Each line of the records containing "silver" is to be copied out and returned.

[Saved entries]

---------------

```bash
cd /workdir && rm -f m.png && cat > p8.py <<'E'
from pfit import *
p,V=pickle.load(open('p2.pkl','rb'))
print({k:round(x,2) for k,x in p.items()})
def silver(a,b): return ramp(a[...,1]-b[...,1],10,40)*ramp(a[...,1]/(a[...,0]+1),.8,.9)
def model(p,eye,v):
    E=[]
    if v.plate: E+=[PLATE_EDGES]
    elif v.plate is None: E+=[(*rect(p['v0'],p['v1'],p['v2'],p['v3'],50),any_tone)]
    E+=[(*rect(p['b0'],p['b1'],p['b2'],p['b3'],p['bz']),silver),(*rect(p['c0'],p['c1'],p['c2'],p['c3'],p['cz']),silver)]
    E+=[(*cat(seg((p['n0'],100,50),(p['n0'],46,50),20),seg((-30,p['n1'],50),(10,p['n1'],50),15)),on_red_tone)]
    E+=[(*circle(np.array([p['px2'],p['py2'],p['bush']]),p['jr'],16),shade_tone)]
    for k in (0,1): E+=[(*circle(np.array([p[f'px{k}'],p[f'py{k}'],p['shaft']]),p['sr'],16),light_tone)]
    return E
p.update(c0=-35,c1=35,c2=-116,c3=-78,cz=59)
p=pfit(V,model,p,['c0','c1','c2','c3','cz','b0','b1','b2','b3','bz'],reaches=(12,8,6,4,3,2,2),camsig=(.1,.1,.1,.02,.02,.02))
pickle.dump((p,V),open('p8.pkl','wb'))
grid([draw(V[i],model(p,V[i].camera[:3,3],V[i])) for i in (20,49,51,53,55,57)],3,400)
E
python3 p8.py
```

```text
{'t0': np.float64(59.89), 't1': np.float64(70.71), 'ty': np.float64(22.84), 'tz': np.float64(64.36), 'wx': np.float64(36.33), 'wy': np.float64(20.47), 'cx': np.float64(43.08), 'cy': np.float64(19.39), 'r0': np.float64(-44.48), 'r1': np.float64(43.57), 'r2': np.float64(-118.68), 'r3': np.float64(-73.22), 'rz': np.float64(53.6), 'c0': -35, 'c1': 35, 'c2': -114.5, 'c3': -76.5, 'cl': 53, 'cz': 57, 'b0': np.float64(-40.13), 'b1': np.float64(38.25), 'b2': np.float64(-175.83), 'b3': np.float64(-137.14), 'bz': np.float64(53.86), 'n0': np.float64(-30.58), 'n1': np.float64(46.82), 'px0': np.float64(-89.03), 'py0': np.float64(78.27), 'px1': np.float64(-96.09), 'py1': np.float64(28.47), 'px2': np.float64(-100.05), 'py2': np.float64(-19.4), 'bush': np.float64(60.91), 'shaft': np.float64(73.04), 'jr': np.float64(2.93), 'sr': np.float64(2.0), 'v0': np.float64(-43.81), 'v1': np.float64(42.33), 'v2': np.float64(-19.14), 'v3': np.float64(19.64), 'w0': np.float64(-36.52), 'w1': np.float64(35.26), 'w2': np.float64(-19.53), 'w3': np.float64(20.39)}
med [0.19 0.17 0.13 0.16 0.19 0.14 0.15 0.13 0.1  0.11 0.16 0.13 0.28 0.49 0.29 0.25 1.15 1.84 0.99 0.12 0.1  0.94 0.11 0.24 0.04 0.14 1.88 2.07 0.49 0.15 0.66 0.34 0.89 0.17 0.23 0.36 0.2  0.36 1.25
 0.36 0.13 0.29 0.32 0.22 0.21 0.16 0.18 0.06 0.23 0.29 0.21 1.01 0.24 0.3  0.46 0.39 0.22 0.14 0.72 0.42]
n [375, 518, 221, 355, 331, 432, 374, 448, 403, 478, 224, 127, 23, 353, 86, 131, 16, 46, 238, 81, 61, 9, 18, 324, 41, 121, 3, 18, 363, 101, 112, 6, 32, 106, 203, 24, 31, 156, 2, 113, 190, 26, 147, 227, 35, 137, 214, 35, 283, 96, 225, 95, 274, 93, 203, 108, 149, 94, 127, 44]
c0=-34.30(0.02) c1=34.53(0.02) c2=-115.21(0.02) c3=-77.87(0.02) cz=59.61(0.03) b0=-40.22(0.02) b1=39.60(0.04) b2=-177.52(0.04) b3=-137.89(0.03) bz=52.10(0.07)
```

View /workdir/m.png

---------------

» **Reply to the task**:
def silver(a,b): return ramp(a[...,1]-b[...,1],10,40)*ramp(a[...,1]/(a[...,0]+1),.8,.9)
    E+=[(*rect(p['b0'],p['b1'],p['b2'],p['b3'],p['bz']),silver),(*rect(p['c0'],p['c1'],p['c2'],p['c3'],p['cz']),silver)]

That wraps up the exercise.